Небольшое замешательство; ее длинные ногти, накрашенные прозрачным розовым лаком, цокнули по бокалу.
– Ну конечно, вот и прекрасно. Жаль, что ты не позвонила. Просто чтобы меня предупредить. Тогда бы тебе ужин приготовили, а то и угостить нечем. Иди поздоровайся с Аланом. Мы с ним сидим на веранде за домом.
Она пошла по коридору, оставаясь на виду, – из гостиных и библиотек, расположенных с обеих сторон, лился яркий белый свет. Я не сводила с мамы глаз. В последней раз мы виделись с ней год назад. Я перекрасила волосы, из рыжего в каштановый, но она, кажется, этого не заметила. Она совсем не изменилась, а впрочем, выглядела чуть старше меня теперешней, хотя ей уже под пятьдесят. Матово-бледное лицо, длинные светлые волосы и голубые глаза – похожа на красивую куклу, которую хранят так бережно, что никто с ней не играет. На ней было длинное розовое хлопковое платье и белые домашние туфли. Она вертела в руках бокал с коктейлем, но не пролила ни капли.
– Алан, Камилла приехала. – Она скрылась в кухне (в доме их две, основная – большая, другая маленькая) и загремела лотком для льда.
– Кто?
Я выглянула из-за угла и улыбнулась:
– Камилла. Прошу прощения, что приехала без звонка.

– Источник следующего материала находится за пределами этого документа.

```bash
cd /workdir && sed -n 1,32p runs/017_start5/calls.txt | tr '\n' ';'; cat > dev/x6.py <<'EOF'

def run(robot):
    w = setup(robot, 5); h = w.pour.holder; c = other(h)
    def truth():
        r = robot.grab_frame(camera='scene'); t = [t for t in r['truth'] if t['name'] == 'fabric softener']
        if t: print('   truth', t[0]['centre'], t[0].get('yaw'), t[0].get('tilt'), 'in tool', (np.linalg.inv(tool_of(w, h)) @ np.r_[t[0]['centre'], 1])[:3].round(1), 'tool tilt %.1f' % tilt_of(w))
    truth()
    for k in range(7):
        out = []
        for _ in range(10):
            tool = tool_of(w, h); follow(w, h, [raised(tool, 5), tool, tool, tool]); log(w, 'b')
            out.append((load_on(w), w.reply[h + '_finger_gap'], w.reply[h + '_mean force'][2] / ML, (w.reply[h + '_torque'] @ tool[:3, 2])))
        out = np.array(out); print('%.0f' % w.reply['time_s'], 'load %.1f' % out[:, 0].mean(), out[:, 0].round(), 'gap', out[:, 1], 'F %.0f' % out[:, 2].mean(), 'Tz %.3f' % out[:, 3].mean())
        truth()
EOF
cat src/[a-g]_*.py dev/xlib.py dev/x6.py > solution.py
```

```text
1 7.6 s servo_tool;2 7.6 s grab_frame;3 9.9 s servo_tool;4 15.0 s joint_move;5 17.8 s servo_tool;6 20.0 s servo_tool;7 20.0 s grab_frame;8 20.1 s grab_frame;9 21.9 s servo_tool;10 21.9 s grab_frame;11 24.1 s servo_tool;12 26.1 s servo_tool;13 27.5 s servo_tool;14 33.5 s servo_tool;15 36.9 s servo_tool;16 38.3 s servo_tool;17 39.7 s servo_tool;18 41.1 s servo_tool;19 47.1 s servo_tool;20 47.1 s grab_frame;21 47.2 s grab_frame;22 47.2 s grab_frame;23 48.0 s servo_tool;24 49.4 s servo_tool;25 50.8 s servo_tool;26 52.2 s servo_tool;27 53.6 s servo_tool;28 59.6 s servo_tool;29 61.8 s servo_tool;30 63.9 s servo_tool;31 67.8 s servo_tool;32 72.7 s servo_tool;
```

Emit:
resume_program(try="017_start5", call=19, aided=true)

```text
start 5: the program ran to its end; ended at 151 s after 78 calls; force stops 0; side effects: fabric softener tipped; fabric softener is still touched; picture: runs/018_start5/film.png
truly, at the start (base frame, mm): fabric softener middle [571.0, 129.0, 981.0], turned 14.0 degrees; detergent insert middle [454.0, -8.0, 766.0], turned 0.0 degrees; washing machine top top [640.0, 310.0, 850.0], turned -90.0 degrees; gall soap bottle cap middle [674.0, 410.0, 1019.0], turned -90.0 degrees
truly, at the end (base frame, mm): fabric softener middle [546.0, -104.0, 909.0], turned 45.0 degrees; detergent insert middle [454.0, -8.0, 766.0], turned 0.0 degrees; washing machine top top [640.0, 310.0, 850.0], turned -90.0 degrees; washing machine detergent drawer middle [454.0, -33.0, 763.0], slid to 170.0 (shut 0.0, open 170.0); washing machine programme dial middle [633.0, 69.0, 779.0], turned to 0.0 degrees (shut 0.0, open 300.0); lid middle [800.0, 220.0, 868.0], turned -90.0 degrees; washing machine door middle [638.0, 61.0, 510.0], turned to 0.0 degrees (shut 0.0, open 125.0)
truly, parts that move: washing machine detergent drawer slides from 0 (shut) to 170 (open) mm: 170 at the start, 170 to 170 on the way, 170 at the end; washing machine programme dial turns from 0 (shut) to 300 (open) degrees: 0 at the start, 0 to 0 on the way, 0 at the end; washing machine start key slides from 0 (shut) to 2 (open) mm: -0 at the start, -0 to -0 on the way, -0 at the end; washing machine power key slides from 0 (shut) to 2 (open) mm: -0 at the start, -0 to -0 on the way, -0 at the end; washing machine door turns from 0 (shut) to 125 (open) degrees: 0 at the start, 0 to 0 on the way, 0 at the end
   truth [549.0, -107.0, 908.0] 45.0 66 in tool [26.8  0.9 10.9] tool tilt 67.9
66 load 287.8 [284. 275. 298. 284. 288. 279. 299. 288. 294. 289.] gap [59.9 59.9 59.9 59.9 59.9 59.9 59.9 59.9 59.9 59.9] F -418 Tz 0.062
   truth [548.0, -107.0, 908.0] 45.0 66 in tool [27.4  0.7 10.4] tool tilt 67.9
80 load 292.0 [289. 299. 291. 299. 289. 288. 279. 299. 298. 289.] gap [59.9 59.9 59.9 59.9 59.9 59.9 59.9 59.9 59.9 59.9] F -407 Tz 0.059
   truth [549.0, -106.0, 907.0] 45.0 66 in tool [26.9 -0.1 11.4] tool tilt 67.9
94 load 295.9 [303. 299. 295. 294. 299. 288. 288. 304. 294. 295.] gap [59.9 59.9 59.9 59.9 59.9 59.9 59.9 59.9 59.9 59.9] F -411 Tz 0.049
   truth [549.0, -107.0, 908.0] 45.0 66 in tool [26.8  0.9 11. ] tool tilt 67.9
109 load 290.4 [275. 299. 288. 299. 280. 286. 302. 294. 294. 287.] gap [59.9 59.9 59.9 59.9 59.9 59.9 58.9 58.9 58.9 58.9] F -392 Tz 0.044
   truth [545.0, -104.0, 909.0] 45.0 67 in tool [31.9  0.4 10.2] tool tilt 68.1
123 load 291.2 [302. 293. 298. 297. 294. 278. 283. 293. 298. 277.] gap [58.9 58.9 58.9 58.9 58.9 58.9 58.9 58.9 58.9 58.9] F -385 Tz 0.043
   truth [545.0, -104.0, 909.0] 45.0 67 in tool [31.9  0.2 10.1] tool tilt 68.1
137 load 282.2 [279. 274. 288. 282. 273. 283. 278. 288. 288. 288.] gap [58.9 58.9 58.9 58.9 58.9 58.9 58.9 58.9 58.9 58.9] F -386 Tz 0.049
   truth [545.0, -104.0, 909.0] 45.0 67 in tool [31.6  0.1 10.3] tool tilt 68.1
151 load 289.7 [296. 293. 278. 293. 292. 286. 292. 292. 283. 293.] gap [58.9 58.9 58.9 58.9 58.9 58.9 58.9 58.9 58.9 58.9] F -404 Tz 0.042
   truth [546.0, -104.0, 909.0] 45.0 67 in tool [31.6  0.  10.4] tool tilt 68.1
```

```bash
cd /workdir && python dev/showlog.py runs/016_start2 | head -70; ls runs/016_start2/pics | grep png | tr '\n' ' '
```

Глядя на маму, можно вообразить, что ее муж – какой-нибудь бывший футболист-рекордсмен. Она хорошо смотрелась бы с усатым атлетом огромного роста. Но Алан был худым как щепка, с высокими острыми скулами и раскосыми глазами. Так и хотелось положить его под капельницу. Одевался он всегда вычурно, даже для банальных семейных посиделок за бокалом коктейля. Сейчас он был в белых шортах сафари, из которых торчали его тощие как спички ноги, и светло-голубом свитере, надетом поверх жесткой, плотной рубашки. Он никогда не потел. Щепка влаги не выделяет.
– Камилла… Вот приятный сюрприз… Очень рад, – протяжно произнес он без всякого выражения. – В такую даль, но все-таки добралась. Я уж думал, у тебя мораторий на все, что южнее Иллинойса.
– Я здесь по работе на самом деле.
– По работе… – Он улыбнулся. Это уже звучало по чти как вопрос.
Вошла мама, теперь ее волосы были перевязаны голубой лентой с бантом – настоящая Венди Дарлинг[6], только взрослая. Она вручила мне холодный бокал шипучего коктейля, погладила меня по плечу и села рядом с Аланом – поближе к нему, но подальше от меня.